Abstract: Metamizole, also known as dipyrone, was introduced to the market nearly a century ago. Due to its excellent analgesic, antipyretic, and spasmolytic properties combined with its mostly favorable gastrointestinal tolerability, the drug was extensively applied worldwide during the first decades after its market introduction. Although rare, agranulocytosis is a well-known adverse event of metamizole and led to its withdrawal from the market in a number of countries beginning in the 1960s.

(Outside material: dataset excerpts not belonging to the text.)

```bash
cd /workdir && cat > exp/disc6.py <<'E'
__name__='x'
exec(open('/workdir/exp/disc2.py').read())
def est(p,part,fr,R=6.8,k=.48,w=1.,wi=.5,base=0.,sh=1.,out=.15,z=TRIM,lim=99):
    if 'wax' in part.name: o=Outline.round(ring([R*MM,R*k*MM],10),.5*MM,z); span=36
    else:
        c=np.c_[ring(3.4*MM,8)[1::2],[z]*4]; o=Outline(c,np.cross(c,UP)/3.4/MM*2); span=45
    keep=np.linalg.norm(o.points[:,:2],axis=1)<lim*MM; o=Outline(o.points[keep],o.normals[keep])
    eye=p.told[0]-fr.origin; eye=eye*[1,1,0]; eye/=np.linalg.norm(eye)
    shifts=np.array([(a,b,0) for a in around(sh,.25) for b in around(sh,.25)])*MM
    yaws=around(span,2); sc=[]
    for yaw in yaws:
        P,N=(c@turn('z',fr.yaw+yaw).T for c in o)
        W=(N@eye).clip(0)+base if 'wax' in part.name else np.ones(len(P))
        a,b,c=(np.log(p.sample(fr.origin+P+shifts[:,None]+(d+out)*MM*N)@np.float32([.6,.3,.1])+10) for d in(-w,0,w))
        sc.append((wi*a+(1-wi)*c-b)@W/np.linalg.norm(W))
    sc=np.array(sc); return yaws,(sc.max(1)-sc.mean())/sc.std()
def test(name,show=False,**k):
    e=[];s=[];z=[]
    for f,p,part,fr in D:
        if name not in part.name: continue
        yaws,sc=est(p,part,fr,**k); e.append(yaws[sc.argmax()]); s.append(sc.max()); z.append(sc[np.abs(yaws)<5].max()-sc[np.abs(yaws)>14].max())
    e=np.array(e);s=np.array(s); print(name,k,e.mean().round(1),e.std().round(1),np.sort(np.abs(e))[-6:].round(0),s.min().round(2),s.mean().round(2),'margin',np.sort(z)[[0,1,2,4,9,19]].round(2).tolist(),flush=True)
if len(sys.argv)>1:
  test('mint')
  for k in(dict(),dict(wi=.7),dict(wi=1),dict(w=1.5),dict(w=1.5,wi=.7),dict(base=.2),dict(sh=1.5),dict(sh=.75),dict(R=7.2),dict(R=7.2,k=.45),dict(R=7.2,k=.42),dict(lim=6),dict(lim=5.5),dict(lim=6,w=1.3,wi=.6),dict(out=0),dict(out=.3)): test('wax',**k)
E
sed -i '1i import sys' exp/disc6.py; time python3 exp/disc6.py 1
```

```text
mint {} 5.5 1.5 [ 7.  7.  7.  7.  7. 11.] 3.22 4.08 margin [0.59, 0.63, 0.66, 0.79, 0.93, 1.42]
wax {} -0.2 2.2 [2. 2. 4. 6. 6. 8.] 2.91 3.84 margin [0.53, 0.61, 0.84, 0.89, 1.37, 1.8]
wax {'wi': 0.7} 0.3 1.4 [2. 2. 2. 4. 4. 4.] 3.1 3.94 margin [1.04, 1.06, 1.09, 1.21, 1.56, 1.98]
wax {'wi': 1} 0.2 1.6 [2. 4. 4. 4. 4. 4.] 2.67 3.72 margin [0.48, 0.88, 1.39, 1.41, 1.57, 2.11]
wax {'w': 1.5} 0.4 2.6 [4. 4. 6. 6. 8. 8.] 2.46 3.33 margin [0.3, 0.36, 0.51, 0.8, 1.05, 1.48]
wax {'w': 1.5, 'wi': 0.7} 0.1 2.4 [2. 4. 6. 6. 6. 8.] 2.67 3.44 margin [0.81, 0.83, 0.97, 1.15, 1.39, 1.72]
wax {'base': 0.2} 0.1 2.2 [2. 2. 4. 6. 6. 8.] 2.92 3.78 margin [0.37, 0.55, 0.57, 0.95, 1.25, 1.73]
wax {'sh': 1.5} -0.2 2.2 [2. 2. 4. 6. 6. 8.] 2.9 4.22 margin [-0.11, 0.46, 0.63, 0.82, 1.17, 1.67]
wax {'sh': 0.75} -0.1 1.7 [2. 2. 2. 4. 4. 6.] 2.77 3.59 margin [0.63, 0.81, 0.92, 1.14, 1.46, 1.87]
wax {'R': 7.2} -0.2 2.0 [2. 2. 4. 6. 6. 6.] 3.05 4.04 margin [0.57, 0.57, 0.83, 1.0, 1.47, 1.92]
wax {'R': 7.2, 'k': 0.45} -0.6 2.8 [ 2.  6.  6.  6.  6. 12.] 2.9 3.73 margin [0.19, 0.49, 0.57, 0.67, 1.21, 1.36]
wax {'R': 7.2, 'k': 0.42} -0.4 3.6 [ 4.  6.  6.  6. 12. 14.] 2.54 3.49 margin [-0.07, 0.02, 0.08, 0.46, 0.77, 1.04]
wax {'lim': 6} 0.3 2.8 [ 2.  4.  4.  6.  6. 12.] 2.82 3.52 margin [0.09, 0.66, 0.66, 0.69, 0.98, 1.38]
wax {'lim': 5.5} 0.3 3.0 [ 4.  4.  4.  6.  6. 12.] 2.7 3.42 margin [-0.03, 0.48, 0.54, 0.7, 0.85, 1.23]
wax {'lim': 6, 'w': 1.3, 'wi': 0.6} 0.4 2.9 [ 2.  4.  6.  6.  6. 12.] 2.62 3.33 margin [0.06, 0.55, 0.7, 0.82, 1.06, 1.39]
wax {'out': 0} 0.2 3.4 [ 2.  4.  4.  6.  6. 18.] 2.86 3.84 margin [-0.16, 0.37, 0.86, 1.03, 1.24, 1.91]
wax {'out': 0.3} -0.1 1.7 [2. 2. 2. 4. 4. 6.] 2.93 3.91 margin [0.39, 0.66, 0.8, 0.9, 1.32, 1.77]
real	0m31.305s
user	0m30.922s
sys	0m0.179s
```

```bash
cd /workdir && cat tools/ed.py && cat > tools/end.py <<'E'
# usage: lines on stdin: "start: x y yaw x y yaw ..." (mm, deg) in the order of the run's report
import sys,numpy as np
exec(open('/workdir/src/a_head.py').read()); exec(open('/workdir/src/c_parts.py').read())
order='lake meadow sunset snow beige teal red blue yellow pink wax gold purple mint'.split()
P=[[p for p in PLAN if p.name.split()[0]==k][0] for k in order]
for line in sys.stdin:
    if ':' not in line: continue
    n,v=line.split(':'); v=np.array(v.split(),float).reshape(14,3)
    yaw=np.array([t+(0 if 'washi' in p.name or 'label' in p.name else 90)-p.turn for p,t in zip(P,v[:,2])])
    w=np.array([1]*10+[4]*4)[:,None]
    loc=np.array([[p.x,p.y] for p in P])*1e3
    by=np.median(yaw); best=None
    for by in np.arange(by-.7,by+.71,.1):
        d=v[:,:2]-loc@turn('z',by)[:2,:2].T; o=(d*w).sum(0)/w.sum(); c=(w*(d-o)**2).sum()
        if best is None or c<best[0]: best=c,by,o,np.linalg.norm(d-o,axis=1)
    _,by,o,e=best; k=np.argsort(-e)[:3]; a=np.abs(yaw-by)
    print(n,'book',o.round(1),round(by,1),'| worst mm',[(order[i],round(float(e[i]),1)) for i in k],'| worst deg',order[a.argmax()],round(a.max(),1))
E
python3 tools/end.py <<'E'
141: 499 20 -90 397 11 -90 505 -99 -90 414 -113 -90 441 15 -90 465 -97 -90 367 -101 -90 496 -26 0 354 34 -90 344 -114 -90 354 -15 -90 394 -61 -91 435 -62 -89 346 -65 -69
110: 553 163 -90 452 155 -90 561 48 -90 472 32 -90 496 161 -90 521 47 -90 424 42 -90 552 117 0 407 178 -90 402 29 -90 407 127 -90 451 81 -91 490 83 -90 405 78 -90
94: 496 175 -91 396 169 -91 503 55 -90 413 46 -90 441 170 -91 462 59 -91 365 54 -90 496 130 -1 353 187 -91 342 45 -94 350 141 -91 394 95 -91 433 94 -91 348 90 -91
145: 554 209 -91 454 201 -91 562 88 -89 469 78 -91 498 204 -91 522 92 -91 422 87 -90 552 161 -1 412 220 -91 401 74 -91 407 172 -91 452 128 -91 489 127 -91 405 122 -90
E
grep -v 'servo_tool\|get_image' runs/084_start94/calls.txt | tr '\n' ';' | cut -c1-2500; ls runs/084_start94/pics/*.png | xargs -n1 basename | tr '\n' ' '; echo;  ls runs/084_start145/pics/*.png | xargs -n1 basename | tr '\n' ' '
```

Nevertheless, metamizole is still a frequently used drug worldwide either legally (by prescription in some countries, over the counter in other countries) or without official approval (especially by immigrants knowing the drug from their home countries) or even illegally (due to its growing application as an adulterant in illicit drugs). Metamizole undergoes extensive metabolism in the liver and cases of potential metamizole-associated hepatotoxicity have been described. Here, the literature is extensively reviewed for the first time regarding hepatic effects associated with the use of metamizole.